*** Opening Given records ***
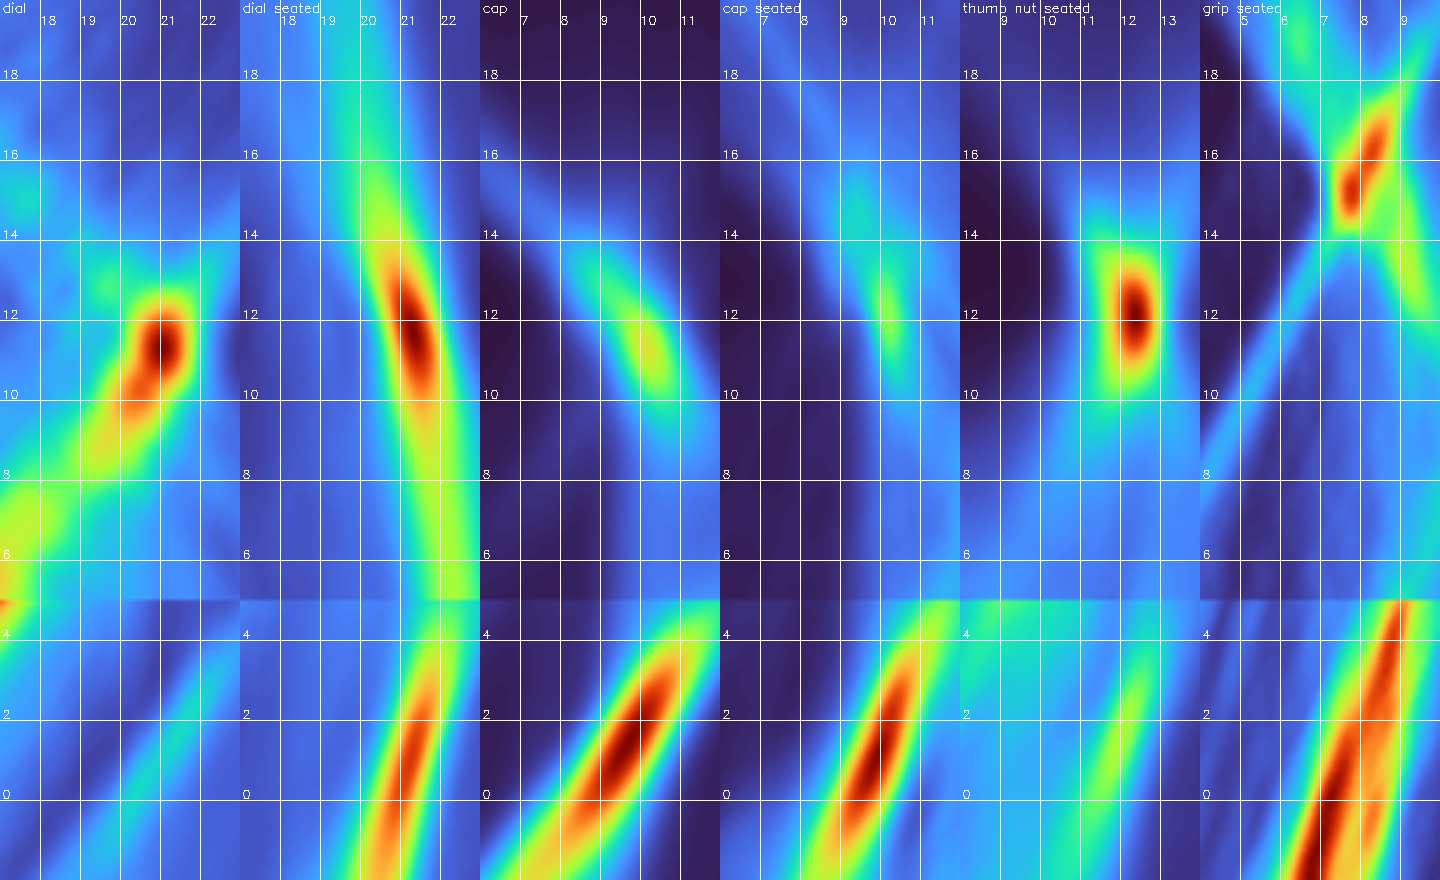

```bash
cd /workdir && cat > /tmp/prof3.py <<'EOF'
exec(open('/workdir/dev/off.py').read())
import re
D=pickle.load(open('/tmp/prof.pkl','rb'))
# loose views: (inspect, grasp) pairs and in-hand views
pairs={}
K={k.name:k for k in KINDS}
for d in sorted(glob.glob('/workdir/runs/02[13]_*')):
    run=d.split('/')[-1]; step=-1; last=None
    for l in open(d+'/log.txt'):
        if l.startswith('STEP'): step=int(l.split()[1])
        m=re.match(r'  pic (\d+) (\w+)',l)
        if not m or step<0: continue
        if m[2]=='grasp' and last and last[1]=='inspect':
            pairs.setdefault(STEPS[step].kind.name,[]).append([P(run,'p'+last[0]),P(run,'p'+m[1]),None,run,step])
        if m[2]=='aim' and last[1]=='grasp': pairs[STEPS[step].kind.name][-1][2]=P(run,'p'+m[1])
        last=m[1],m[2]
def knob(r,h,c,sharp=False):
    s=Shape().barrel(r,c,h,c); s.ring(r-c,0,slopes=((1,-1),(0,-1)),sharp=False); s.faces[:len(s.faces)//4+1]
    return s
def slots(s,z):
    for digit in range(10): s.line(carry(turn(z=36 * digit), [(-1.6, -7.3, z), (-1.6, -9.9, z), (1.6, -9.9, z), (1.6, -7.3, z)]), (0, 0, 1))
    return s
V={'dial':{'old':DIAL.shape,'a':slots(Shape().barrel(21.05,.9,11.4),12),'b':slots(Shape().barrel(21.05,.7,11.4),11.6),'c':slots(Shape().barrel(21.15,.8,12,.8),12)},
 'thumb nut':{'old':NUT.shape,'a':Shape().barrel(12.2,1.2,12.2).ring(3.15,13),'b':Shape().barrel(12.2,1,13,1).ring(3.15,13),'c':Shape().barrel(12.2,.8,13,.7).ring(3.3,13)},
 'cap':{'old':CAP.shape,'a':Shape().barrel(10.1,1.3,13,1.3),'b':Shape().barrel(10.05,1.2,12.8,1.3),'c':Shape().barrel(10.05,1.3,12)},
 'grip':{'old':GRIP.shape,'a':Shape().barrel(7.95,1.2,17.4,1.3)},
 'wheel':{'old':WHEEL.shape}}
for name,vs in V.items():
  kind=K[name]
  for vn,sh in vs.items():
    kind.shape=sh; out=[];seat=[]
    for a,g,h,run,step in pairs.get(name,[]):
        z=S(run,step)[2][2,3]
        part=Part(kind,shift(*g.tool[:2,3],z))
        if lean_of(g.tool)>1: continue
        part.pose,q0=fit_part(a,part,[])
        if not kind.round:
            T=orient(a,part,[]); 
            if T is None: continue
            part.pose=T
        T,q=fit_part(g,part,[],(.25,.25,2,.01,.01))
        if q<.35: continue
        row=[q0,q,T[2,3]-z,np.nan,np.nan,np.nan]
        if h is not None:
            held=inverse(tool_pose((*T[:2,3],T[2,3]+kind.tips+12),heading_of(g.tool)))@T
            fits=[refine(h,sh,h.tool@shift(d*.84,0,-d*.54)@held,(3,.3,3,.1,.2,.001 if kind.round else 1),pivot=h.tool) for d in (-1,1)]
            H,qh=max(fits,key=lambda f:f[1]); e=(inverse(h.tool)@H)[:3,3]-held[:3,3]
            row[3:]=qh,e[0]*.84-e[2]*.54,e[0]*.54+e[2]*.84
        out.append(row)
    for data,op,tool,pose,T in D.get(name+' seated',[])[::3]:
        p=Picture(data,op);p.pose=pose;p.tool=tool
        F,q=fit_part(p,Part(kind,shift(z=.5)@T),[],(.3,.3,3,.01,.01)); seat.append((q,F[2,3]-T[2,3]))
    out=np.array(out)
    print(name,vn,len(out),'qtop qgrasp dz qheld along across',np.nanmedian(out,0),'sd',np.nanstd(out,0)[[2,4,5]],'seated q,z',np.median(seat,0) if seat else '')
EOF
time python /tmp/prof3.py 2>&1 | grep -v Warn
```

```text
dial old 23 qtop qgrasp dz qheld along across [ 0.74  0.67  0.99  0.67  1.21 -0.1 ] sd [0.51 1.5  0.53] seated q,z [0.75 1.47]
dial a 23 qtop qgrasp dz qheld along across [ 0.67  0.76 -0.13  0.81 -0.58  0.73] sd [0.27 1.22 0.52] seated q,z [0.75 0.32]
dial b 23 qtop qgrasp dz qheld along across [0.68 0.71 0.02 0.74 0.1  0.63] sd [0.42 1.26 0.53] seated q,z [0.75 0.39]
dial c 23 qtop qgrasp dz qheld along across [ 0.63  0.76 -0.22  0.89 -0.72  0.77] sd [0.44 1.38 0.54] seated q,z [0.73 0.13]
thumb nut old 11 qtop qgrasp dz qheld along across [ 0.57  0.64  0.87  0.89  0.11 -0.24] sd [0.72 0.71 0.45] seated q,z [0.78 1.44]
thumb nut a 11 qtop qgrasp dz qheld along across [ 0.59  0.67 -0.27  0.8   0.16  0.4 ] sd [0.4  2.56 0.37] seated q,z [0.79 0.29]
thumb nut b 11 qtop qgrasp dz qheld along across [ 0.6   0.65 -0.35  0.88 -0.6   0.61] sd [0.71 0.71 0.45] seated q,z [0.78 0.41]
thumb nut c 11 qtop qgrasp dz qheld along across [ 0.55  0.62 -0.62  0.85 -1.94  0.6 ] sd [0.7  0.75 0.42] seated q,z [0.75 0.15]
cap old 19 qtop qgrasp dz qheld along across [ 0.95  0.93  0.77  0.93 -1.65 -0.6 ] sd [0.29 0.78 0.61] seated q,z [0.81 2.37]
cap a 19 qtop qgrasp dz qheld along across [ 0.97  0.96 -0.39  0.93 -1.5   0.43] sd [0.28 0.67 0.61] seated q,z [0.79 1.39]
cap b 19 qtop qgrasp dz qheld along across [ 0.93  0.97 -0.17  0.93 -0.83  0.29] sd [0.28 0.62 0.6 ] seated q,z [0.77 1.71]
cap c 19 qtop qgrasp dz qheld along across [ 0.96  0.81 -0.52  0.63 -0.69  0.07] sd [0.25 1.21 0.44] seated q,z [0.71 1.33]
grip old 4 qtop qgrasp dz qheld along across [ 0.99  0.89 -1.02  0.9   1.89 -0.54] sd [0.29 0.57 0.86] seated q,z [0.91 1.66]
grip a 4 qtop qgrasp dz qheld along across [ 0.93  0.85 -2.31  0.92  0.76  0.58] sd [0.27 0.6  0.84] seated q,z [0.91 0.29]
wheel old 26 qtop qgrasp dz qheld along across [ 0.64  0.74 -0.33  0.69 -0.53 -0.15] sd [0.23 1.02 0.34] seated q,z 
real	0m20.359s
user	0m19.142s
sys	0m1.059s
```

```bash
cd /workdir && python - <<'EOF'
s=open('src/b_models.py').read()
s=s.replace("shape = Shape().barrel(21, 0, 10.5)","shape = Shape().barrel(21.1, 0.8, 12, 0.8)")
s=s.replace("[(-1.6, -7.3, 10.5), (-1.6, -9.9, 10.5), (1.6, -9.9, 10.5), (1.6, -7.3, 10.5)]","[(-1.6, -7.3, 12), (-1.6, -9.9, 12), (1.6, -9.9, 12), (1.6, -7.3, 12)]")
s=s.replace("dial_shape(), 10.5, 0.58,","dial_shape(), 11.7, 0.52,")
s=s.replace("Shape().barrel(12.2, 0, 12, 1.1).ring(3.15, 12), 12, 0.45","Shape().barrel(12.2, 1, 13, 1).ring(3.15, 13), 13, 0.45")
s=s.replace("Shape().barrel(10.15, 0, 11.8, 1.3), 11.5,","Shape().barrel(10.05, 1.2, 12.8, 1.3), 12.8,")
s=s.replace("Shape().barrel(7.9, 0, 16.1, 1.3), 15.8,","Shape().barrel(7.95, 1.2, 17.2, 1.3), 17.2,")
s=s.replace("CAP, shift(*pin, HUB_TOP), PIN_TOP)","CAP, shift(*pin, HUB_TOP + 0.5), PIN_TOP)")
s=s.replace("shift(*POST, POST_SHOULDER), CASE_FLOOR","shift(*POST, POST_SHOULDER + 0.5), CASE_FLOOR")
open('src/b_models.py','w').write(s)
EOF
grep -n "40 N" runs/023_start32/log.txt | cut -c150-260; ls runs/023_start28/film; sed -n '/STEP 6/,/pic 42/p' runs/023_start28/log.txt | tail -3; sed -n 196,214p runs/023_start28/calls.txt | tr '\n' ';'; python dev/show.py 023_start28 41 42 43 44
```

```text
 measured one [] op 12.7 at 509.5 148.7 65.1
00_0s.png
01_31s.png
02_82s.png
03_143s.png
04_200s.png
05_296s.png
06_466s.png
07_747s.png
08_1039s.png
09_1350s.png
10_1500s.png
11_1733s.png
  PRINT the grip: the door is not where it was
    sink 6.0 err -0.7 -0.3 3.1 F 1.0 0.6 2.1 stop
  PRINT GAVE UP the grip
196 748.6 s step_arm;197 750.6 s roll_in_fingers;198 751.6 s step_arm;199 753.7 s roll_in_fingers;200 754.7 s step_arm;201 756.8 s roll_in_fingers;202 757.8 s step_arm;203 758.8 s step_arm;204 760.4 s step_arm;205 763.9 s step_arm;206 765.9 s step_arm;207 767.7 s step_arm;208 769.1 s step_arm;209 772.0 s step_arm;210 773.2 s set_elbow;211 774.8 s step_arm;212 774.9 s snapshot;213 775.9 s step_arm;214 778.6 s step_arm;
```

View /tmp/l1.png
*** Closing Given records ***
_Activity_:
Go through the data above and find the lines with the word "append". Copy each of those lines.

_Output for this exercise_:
            pairs.setdefault(STEPS[step].kind.name,[]).append([P(run,'p'+last[0]),P(run,'p'+m[1]),None,run,step])
        out.append(row)
        F,q=fit_part(p,Part(kind,shift(z=.5)@T),[],(.3,.3,3,.01,.01)); seat.append((q,F[2,3]-T[2,3]))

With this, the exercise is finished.